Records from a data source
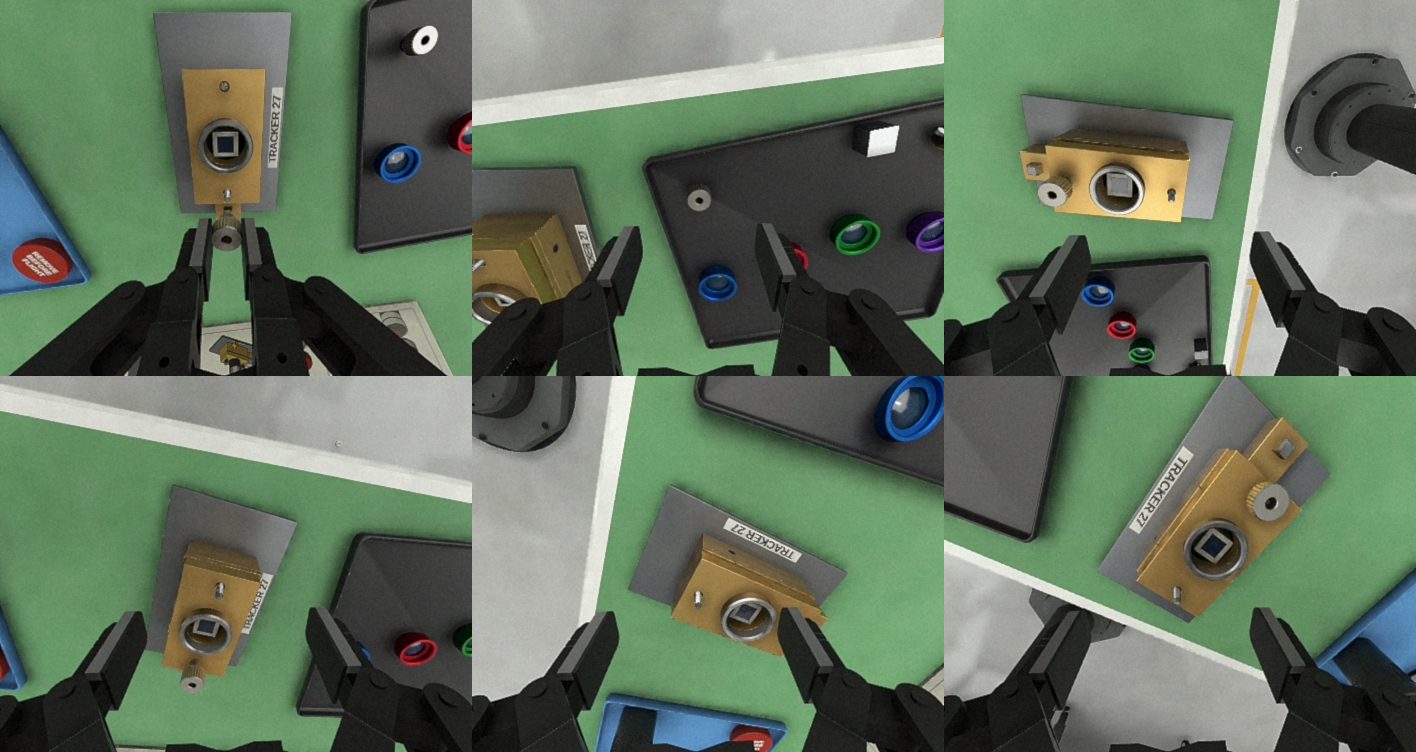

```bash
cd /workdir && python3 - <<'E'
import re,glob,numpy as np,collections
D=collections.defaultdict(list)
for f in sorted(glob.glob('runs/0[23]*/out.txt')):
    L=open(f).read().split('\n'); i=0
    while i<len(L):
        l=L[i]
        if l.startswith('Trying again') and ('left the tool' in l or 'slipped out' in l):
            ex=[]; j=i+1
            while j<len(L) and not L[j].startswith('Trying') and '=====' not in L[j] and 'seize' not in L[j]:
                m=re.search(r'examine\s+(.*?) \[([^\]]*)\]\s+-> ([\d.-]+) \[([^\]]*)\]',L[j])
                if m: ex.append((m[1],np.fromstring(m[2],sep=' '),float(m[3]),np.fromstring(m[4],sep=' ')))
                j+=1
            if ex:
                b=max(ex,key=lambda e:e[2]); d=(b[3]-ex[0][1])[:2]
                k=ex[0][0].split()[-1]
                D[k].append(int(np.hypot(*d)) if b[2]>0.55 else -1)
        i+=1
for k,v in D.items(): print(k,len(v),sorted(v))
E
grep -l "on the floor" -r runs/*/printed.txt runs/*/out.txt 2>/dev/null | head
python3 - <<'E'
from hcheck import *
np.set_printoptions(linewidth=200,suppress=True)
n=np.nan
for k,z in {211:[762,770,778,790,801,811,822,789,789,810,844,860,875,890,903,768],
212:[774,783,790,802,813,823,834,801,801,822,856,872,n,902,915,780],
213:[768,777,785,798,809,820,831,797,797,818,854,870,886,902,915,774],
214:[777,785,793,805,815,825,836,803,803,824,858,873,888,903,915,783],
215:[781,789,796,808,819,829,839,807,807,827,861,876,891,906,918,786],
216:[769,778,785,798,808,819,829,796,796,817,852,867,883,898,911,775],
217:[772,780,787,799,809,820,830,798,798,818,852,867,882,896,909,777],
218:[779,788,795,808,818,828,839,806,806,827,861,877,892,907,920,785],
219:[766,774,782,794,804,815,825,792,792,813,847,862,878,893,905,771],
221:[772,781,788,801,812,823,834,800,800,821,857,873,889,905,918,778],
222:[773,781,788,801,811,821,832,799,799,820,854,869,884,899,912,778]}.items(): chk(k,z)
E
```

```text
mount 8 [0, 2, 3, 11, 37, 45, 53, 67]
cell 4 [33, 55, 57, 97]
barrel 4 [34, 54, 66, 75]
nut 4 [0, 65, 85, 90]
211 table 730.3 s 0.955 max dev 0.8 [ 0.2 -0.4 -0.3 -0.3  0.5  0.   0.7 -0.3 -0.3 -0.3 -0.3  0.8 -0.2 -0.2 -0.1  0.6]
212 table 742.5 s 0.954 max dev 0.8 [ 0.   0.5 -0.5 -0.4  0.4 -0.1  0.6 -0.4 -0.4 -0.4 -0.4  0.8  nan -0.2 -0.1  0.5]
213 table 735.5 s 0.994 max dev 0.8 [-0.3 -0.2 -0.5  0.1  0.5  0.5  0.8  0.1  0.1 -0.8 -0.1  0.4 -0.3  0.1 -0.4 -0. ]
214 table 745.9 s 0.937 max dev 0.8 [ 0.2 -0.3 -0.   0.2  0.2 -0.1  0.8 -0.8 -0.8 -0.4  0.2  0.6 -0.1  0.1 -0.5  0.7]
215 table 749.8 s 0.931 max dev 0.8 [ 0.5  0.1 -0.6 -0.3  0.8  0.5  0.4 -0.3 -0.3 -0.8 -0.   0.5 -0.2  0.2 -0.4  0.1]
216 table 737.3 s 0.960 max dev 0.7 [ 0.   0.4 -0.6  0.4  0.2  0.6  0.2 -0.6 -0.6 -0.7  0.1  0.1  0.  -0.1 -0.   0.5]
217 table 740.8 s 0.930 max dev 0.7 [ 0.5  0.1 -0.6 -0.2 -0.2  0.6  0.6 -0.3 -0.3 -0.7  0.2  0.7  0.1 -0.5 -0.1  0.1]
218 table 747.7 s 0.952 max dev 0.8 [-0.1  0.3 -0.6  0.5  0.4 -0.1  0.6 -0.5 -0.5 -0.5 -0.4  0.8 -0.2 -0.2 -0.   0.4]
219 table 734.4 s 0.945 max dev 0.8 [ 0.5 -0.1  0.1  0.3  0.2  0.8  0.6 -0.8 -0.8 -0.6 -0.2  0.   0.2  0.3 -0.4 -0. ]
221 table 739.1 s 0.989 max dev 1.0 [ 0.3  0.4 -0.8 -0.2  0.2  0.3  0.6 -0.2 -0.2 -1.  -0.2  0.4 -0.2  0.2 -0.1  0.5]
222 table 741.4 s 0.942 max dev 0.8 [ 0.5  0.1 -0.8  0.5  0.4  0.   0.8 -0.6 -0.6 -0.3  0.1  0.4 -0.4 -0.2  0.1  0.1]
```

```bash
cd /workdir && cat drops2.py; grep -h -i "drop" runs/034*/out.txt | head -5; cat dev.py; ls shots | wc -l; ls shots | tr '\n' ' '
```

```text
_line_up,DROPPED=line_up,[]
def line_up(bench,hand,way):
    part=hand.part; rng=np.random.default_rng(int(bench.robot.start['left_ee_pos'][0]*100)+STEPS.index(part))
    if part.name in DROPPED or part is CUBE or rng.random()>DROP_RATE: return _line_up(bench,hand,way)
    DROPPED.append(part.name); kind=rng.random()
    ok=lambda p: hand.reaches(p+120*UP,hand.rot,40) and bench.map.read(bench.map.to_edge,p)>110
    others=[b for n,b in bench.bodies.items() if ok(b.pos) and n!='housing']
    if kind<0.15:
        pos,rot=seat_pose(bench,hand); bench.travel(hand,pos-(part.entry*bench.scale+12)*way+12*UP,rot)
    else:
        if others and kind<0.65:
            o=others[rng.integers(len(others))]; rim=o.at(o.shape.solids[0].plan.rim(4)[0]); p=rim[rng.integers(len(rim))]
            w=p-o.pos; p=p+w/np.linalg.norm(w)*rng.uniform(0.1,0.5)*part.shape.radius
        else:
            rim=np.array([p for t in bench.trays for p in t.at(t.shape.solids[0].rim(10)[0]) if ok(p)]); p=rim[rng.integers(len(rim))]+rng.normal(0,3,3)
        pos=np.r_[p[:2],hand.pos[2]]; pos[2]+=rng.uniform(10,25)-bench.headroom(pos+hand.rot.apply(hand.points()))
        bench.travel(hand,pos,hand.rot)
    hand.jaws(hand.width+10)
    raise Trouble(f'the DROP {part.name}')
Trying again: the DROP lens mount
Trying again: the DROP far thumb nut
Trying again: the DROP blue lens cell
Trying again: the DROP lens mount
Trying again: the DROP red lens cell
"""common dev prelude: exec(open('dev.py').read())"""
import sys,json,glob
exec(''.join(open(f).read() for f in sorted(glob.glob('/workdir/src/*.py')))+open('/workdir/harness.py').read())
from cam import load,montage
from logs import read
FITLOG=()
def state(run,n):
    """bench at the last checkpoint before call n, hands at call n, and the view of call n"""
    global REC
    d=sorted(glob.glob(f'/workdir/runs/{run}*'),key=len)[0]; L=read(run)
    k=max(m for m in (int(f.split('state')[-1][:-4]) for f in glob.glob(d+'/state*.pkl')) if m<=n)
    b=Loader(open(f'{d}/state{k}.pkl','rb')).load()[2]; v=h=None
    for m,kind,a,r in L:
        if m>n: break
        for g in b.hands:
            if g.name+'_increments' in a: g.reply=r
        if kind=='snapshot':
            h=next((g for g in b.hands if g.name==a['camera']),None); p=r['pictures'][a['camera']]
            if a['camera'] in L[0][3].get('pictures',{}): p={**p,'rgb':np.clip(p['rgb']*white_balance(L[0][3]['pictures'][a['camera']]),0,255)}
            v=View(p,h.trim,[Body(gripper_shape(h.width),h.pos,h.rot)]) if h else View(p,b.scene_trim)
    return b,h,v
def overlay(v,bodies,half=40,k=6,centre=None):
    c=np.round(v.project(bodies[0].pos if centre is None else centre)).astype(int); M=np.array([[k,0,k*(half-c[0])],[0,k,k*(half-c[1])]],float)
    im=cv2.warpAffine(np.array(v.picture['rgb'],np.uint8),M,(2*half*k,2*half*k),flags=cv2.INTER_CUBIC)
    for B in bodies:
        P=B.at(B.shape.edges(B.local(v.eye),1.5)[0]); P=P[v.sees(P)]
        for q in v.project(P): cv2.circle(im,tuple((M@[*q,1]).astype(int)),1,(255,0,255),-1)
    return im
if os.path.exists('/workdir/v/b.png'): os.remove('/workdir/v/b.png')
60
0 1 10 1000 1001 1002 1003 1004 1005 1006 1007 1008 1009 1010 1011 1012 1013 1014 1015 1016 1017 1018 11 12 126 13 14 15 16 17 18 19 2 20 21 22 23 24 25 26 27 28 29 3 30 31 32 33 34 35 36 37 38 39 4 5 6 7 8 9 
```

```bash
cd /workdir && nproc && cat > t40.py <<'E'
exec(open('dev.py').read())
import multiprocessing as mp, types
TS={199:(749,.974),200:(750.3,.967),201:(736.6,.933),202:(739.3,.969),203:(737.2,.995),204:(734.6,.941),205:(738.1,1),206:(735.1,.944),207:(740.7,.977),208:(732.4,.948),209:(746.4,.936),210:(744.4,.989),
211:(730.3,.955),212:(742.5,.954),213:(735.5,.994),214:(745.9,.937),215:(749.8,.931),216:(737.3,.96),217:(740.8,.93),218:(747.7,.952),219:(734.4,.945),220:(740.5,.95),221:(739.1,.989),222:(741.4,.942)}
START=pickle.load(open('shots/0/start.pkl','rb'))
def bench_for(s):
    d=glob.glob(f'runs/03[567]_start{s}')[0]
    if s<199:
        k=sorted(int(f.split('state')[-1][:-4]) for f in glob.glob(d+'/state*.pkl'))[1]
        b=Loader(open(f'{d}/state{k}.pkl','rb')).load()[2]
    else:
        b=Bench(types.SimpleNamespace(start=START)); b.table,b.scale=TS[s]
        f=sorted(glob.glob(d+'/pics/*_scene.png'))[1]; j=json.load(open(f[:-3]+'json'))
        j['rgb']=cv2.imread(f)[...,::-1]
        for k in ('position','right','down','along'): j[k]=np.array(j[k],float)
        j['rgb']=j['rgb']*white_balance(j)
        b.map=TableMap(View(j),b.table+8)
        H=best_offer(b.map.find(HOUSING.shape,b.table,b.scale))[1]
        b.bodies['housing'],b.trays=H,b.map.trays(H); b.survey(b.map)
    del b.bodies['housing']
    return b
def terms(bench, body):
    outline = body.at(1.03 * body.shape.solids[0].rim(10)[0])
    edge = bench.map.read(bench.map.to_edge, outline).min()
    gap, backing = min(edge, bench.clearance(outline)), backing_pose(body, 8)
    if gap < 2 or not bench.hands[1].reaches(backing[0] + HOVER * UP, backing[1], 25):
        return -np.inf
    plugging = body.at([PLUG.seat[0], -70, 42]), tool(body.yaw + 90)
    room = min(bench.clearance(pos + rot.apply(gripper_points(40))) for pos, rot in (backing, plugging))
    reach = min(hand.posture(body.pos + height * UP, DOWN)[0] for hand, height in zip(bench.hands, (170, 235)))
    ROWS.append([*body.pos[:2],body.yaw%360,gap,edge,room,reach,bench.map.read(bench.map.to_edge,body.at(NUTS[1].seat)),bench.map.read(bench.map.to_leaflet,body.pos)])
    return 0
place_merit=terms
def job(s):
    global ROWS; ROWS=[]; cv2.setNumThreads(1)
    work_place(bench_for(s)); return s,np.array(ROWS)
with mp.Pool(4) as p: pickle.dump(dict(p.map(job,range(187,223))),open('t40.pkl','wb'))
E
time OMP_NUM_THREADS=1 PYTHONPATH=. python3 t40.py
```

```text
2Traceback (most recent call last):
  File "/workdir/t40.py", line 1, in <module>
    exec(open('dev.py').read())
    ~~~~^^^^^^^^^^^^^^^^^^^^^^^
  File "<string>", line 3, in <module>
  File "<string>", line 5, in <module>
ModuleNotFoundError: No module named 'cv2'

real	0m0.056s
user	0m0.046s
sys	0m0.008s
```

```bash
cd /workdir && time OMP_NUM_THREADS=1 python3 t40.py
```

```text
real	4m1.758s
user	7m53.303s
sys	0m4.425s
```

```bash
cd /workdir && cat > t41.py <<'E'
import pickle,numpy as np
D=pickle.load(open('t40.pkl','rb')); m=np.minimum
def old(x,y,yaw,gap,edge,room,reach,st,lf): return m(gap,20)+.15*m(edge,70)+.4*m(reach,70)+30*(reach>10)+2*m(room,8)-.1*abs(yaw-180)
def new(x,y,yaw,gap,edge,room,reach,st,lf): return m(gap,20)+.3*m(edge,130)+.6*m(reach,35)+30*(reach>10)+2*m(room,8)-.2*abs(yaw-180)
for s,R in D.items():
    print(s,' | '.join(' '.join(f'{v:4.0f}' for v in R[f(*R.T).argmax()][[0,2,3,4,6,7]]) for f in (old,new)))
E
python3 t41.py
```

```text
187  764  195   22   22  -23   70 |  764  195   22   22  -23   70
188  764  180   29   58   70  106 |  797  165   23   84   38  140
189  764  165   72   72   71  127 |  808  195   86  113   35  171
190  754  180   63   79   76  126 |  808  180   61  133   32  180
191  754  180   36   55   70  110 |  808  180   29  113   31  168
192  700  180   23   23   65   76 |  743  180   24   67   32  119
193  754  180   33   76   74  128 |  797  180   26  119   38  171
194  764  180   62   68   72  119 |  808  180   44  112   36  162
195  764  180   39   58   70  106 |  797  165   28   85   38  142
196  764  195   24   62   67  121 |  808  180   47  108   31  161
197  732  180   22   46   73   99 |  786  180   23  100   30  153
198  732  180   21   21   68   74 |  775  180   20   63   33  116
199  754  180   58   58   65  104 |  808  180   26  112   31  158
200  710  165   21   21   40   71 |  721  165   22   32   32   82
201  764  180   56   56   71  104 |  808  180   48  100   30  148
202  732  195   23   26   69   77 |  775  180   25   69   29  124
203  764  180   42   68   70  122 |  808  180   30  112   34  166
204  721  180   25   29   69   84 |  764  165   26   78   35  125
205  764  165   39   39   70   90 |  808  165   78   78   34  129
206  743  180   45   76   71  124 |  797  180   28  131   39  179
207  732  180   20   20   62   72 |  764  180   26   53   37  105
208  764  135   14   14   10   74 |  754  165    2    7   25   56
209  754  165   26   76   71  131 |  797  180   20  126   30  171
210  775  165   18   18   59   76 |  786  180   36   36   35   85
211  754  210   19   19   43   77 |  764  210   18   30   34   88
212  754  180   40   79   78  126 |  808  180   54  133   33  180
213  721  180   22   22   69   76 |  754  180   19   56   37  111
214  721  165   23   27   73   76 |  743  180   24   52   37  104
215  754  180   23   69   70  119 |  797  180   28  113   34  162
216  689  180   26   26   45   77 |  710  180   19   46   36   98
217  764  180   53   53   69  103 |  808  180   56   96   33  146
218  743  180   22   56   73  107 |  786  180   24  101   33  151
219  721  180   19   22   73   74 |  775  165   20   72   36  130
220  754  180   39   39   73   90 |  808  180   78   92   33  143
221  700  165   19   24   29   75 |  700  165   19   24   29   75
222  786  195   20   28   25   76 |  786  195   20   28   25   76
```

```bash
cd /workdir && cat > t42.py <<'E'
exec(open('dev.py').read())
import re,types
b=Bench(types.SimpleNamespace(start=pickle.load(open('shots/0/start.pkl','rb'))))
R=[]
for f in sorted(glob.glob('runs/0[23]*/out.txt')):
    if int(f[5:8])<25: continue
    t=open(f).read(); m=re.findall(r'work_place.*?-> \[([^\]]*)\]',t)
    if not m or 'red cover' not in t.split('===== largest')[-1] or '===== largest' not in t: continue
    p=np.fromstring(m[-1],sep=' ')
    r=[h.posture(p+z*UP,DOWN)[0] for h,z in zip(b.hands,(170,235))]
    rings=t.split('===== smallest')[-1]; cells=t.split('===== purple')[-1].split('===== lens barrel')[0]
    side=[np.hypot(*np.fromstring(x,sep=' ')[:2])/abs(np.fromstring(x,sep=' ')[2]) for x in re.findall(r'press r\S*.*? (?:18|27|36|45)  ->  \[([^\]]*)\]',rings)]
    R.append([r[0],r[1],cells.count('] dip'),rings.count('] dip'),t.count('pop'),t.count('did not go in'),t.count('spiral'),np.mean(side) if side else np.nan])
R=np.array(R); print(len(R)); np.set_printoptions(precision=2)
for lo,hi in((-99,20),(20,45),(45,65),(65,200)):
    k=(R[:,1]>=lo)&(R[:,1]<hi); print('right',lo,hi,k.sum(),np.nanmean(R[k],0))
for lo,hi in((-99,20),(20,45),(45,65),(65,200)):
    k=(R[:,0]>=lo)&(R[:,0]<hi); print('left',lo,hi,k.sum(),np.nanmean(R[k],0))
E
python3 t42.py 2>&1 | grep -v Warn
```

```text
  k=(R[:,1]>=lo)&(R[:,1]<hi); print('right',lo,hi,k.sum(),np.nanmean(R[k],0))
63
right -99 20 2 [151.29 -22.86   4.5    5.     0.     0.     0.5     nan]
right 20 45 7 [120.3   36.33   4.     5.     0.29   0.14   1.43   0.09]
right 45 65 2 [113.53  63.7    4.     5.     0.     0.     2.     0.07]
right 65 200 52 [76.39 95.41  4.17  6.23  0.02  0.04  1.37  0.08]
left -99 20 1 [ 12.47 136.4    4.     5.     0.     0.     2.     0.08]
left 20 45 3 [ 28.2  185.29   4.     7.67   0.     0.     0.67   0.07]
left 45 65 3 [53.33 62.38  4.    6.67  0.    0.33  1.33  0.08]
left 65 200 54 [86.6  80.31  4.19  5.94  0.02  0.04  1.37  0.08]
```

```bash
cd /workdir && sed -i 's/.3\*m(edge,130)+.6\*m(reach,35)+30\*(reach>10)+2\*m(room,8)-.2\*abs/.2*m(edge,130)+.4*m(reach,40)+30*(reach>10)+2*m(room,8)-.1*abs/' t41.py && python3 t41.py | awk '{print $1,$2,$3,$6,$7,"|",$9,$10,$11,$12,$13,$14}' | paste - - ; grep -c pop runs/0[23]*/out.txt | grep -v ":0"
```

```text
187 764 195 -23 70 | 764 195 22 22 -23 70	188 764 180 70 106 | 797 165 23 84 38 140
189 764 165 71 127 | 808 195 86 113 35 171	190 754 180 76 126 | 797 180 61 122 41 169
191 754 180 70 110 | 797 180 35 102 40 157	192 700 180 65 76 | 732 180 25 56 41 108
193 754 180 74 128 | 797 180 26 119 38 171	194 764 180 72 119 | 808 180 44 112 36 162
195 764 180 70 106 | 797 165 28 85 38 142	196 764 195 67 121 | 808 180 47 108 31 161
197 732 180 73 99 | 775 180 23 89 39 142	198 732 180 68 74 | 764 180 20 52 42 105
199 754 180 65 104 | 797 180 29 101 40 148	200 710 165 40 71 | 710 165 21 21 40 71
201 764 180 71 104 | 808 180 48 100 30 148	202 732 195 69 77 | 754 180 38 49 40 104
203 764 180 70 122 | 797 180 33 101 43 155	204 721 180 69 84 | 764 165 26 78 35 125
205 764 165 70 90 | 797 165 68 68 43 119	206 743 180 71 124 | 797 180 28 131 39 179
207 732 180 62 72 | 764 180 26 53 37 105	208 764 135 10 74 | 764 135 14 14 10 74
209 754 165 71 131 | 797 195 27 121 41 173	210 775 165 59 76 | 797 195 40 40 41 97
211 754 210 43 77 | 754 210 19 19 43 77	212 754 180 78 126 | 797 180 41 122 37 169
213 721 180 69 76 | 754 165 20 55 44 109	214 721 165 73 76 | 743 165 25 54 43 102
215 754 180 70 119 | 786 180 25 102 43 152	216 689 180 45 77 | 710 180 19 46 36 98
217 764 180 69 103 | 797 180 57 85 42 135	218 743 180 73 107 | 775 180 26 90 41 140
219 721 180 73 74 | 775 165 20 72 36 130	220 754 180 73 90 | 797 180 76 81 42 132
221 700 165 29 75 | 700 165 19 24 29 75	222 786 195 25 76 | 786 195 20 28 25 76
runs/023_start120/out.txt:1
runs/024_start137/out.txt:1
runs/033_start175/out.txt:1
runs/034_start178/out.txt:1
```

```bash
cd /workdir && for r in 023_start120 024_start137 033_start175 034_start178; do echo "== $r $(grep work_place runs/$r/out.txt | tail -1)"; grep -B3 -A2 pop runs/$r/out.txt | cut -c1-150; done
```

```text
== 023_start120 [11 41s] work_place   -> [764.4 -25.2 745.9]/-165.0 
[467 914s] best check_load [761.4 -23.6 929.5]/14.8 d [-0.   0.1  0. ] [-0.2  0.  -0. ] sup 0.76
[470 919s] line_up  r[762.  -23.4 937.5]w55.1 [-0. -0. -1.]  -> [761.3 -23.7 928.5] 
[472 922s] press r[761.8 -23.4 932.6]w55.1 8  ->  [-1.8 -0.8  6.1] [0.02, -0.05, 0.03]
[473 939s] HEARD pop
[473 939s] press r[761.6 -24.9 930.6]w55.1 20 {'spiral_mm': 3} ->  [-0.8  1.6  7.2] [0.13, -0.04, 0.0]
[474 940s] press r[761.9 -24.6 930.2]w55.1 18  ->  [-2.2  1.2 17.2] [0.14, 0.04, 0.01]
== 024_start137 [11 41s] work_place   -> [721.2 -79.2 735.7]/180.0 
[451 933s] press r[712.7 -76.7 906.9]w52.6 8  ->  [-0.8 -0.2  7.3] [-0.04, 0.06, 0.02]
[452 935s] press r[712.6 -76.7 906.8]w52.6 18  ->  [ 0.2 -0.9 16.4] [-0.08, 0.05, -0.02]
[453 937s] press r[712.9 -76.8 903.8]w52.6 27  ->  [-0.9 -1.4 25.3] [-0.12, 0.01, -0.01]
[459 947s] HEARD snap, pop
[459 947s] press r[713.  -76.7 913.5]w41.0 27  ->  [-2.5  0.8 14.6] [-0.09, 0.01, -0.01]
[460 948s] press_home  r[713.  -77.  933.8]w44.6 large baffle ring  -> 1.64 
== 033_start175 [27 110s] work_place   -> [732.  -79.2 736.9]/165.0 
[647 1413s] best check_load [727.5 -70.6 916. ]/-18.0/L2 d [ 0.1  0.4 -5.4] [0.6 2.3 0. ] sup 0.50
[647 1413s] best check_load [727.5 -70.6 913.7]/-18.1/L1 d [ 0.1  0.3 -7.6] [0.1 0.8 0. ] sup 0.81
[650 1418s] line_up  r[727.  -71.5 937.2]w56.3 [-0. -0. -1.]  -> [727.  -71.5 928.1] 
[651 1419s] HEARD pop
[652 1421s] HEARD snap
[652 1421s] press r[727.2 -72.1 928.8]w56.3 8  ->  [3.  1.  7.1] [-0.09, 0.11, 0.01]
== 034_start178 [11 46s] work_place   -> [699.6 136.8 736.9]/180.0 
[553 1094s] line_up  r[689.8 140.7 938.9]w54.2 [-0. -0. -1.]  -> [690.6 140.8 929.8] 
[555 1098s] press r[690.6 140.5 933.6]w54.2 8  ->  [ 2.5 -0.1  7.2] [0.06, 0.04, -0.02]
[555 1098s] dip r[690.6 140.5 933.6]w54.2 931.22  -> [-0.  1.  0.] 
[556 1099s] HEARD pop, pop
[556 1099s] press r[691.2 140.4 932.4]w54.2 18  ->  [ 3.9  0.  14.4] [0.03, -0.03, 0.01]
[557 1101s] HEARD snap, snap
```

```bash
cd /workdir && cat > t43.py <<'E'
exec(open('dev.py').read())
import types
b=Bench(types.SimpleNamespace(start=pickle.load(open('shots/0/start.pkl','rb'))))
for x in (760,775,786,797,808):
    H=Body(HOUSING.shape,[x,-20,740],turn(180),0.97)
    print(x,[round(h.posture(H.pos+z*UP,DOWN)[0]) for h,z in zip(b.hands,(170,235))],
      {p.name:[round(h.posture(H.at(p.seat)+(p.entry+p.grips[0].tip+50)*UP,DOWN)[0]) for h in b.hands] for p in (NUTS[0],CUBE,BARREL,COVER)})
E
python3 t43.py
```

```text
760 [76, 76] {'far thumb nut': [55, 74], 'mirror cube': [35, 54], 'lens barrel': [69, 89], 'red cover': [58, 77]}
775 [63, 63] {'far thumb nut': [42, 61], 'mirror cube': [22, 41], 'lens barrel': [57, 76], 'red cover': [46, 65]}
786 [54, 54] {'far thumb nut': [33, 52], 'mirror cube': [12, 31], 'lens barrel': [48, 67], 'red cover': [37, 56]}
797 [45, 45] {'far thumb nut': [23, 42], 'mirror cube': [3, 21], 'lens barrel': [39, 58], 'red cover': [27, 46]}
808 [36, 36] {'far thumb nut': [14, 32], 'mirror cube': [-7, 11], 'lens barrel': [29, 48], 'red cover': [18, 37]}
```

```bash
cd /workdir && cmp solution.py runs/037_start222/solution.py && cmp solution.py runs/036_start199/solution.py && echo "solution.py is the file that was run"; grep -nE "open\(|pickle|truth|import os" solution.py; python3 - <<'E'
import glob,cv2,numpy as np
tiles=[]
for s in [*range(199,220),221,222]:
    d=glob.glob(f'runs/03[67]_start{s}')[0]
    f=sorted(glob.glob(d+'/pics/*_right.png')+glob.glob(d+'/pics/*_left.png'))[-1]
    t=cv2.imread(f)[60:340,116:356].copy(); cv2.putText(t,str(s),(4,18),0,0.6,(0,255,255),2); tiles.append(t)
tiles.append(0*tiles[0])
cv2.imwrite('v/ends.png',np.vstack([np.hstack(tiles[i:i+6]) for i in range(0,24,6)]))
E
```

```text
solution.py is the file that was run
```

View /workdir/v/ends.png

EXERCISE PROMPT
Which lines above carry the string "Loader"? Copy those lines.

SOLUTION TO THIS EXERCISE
    b=Loader(open(f'{d}/state{k}.pkl','rb')).load()[2]; v=h=None
        b=Loader(open(f'{d}/state{k}.pkl','rb')).load()[2]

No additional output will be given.